I was going to post this a few days ago but thought that it made sense to wait until Mother’s Day.  Happy Mother’s Day to all of the mothers out there!

McbrideIn the modern world, there is a certain leaning toward being self-centered.  The pervasiveness of selfies in the social media world sends the message, “Look at me, I’m special.”  While I truly feel it is important for people to believe in themselves, things that go too far to one extreme tend to become their opposite.  Too much of a lifesaving drug becomes poison.  Too much focus on weight loss becomes anorexia.  Too much focus on the self becomes narcissism.  The key to balance is a counterweight.  Brian McBride seemed to have that balance figured out perfectly.

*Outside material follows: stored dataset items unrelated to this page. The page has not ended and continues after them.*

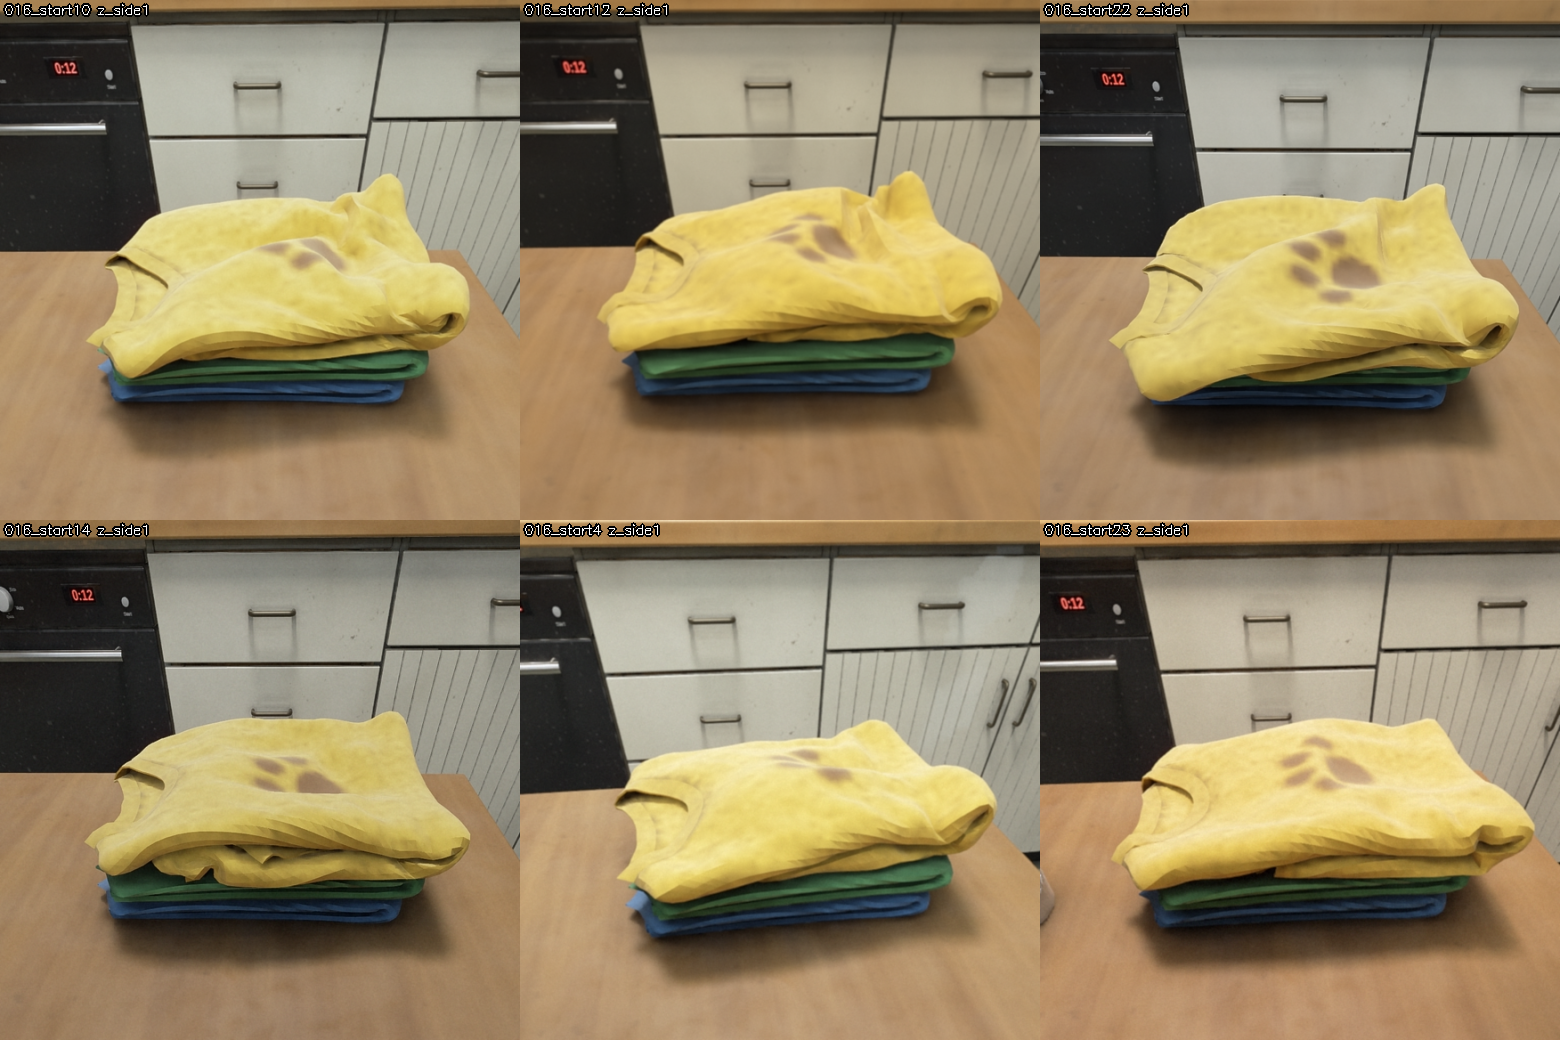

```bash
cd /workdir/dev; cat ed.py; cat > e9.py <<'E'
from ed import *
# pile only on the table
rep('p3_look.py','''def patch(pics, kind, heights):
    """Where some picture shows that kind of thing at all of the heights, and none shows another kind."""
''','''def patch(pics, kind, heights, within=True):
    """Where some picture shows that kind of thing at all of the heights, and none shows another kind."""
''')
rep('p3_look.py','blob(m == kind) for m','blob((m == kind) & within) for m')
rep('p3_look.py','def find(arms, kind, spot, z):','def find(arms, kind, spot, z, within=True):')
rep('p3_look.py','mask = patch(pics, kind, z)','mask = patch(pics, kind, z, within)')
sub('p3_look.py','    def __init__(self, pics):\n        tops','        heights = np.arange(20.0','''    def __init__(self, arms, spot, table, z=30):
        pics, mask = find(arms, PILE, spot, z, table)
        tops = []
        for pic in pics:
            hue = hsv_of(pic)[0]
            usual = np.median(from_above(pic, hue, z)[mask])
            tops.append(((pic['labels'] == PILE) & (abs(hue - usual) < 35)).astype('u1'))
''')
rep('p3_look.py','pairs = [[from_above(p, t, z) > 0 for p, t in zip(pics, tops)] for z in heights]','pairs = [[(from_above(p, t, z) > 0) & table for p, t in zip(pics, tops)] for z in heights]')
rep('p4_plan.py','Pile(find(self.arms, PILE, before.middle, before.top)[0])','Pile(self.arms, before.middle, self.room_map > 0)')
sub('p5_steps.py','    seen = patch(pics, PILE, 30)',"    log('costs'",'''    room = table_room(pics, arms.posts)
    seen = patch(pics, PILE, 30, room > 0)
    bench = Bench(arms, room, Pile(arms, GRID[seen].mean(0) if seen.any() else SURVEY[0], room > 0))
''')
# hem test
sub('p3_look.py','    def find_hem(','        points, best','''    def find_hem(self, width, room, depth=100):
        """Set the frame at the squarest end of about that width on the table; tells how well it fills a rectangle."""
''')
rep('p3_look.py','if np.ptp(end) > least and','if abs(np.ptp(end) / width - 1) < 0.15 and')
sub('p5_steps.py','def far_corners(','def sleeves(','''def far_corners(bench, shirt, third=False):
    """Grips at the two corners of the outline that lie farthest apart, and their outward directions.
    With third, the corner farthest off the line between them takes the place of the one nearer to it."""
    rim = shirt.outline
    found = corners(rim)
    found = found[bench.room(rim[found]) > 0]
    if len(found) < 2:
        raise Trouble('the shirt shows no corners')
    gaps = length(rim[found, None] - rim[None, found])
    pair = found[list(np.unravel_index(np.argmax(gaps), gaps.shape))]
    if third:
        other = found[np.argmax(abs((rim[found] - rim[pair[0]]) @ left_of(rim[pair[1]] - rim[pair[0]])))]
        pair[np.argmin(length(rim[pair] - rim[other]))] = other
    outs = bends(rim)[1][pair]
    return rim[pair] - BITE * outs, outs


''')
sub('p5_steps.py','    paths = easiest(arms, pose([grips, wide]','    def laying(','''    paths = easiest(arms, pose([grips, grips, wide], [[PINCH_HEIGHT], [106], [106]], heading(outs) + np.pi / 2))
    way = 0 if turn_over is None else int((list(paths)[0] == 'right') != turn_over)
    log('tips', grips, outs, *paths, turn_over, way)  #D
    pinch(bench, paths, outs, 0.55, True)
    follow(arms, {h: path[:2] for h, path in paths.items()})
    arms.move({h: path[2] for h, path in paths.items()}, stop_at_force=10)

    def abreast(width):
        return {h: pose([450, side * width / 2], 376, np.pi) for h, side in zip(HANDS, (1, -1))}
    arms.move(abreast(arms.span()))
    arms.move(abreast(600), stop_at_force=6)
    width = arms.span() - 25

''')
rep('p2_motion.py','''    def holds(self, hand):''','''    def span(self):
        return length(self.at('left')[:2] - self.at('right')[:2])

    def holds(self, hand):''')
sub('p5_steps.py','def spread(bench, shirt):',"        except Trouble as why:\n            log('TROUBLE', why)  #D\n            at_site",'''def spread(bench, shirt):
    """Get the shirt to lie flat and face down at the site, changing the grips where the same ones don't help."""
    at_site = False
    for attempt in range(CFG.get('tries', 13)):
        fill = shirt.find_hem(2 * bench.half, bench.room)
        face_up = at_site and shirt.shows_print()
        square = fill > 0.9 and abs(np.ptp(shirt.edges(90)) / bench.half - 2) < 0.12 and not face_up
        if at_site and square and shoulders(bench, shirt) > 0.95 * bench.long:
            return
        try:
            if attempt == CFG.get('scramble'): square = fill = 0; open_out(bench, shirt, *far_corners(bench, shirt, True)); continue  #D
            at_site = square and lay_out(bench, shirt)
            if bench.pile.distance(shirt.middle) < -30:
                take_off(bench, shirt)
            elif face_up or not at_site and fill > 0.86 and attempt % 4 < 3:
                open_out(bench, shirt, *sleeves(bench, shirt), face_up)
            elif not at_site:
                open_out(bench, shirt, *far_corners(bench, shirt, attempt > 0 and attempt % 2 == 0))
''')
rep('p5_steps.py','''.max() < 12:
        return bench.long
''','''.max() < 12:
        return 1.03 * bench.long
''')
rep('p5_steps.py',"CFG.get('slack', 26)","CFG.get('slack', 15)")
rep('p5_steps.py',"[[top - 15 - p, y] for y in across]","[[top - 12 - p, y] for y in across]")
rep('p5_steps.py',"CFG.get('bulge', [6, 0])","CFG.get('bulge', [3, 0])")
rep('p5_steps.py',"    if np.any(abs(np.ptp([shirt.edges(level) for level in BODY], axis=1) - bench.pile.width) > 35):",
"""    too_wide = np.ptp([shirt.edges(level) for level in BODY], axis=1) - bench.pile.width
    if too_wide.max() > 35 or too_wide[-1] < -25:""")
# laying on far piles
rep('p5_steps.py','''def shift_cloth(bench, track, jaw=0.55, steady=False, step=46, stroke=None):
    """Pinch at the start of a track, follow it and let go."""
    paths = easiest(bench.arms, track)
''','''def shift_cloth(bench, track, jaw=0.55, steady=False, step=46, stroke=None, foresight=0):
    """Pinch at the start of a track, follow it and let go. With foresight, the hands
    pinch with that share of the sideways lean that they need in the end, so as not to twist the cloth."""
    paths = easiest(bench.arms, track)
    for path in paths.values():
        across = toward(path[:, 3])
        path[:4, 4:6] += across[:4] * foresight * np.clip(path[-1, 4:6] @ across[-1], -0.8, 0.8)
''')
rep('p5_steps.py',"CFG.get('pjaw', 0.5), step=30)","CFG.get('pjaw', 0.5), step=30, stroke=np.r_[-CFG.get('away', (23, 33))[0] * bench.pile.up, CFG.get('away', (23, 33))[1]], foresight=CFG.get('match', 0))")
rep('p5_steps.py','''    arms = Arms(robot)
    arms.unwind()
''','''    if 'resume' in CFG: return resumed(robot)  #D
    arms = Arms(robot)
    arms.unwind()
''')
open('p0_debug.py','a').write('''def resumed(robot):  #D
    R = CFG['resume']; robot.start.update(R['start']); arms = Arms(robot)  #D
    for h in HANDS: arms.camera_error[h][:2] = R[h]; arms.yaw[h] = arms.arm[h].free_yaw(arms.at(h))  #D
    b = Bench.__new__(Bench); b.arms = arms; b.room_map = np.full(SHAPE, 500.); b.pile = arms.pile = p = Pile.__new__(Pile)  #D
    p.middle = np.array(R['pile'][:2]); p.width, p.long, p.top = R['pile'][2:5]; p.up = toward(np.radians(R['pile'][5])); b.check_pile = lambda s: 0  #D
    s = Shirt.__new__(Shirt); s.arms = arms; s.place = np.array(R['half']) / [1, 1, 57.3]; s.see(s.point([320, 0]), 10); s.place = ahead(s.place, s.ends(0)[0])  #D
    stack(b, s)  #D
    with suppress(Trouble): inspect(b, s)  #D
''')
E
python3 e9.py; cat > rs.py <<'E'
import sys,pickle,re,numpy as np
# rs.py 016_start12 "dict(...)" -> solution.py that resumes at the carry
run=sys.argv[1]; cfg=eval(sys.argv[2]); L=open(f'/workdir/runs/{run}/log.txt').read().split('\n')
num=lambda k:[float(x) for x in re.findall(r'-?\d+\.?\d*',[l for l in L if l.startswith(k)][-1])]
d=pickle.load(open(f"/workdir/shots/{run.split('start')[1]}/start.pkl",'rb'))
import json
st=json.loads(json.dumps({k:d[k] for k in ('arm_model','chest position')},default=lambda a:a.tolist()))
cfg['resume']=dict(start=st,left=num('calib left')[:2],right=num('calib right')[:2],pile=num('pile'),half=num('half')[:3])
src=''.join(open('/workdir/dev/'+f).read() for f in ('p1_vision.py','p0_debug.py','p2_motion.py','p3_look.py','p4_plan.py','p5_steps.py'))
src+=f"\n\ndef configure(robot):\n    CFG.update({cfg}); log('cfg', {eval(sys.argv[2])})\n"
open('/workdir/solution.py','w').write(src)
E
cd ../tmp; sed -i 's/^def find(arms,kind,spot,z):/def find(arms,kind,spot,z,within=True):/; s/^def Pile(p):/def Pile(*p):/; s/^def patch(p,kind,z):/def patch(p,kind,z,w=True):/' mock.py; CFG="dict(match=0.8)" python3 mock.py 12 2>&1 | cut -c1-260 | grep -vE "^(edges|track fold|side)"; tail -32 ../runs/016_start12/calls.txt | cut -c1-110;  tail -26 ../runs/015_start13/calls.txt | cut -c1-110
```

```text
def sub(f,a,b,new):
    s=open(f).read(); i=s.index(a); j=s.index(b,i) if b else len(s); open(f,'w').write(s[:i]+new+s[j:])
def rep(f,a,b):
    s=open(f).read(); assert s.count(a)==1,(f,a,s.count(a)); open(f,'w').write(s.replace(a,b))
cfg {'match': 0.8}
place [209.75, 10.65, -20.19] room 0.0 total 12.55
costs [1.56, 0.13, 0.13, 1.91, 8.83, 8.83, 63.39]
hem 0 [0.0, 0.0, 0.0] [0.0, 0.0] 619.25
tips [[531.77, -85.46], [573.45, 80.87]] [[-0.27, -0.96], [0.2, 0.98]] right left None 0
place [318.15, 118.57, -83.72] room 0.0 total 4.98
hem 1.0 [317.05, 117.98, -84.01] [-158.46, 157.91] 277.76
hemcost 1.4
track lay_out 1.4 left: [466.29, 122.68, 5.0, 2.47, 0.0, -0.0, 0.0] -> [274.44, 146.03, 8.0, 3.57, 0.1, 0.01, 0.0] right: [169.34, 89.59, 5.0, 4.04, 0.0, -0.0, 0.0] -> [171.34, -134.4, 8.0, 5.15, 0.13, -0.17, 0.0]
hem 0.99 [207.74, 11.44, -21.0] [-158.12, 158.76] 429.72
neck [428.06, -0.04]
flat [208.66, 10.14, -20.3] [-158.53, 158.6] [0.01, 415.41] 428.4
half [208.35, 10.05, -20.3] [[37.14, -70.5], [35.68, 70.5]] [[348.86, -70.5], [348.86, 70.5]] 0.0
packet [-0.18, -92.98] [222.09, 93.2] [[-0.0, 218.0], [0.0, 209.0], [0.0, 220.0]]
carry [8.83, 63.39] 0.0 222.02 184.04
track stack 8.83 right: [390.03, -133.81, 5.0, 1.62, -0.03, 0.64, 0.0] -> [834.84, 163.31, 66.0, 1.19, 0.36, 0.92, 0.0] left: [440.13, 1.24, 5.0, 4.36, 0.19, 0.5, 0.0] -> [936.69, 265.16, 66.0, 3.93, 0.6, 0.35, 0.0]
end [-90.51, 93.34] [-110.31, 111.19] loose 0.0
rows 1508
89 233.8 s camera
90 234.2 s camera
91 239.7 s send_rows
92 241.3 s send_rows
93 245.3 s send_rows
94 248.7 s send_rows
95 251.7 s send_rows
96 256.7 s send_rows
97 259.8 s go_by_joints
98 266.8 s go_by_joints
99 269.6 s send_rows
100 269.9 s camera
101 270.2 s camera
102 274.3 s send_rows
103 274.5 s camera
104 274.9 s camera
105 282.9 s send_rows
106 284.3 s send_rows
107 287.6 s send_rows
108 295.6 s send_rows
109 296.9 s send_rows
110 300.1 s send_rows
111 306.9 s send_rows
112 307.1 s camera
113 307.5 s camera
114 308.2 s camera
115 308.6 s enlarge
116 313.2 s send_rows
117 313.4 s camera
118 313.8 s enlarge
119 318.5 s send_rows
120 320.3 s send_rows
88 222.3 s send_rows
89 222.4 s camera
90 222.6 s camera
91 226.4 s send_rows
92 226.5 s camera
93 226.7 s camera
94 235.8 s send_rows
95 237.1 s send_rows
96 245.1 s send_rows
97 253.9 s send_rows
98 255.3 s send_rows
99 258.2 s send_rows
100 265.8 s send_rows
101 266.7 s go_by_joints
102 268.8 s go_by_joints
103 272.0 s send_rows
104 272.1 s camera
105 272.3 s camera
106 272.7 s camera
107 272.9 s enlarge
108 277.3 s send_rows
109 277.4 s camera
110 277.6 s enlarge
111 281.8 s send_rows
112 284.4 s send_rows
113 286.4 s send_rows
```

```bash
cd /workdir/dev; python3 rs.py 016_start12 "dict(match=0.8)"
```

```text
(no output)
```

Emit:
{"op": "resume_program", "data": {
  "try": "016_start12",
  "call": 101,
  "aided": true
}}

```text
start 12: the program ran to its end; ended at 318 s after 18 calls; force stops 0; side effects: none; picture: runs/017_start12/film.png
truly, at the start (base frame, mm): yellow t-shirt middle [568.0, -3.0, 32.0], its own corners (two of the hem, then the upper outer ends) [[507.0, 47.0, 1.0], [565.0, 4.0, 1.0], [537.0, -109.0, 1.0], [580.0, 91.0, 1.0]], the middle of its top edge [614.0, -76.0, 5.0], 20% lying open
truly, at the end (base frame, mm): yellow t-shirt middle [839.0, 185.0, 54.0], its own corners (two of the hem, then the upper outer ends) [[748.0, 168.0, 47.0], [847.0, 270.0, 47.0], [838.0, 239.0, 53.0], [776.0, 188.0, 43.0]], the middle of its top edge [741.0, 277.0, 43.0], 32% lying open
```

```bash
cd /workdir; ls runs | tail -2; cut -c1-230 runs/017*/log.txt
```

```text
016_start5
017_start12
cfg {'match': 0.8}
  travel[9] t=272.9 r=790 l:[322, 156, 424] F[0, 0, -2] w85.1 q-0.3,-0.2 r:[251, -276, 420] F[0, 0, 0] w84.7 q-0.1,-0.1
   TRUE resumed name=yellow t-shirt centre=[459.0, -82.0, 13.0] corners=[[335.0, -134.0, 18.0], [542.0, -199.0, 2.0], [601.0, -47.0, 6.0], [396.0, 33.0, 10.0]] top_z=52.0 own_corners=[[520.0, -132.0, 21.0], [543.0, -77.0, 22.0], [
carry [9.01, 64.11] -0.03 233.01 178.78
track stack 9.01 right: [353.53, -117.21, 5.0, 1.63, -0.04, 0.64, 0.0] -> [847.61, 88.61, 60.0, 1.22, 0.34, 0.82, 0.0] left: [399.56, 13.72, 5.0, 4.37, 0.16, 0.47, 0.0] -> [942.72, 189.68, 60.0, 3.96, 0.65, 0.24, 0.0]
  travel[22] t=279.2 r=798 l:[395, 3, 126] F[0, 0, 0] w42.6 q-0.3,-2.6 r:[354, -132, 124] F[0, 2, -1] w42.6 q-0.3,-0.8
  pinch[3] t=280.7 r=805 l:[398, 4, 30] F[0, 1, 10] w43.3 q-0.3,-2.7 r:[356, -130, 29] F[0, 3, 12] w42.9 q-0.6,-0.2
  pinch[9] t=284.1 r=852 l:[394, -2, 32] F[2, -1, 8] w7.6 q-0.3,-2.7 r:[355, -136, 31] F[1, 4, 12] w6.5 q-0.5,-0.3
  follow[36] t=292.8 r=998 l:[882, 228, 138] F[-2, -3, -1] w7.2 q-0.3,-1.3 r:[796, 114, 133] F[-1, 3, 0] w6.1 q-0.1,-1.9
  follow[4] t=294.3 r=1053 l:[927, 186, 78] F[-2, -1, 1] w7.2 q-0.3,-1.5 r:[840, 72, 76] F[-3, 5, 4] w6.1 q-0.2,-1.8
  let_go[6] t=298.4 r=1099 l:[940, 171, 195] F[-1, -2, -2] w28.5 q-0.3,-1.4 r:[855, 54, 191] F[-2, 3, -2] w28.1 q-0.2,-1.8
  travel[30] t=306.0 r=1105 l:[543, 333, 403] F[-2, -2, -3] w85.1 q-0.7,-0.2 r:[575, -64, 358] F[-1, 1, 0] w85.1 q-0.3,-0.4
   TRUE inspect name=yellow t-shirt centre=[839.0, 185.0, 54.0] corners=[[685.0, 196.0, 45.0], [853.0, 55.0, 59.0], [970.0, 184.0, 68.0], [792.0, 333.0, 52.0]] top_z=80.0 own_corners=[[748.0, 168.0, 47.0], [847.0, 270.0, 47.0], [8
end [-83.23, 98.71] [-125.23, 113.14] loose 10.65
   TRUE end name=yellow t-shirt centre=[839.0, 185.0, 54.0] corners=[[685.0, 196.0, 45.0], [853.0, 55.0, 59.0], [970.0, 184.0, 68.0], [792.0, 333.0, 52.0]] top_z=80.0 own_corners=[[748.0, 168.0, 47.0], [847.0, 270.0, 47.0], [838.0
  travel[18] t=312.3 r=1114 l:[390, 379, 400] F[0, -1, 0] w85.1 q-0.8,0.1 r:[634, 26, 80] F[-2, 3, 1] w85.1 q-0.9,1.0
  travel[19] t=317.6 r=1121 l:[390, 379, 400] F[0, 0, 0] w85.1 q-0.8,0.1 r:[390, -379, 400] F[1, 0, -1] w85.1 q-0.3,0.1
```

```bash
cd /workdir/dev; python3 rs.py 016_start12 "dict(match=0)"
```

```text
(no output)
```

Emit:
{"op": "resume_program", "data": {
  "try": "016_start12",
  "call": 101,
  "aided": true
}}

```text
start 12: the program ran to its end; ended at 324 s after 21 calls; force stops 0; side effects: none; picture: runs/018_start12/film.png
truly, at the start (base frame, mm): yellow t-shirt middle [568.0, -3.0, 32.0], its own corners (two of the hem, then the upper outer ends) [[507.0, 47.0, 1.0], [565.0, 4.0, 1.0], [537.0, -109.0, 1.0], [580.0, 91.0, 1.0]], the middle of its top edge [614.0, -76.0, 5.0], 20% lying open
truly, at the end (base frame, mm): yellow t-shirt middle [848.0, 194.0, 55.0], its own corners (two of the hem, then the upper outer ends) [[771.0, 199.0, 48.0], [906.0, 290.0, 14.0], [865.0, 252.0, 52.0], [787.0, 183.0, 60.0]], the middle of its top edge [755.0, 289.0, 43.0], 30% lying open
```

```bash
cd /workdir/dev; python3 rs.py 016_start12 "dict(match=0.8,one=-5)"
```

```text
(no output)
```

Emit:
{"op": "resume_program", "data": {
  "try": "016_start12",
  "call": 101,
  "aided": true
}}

Now I’ve never spoken to Brian McBride about this.  So I’m not sure if I am representing his thought process but here is my outside view.  Whenever he scored a goal, he would kiss his ring in a form of homage to his wife.  This is only one of many reasons why I respected him as a player.  At the moment when all eyes were on him, his thoughts were on the person who supported him.  At a time when people point to themselves, their own name or have elaborate celebrations; his were a welcome counter example.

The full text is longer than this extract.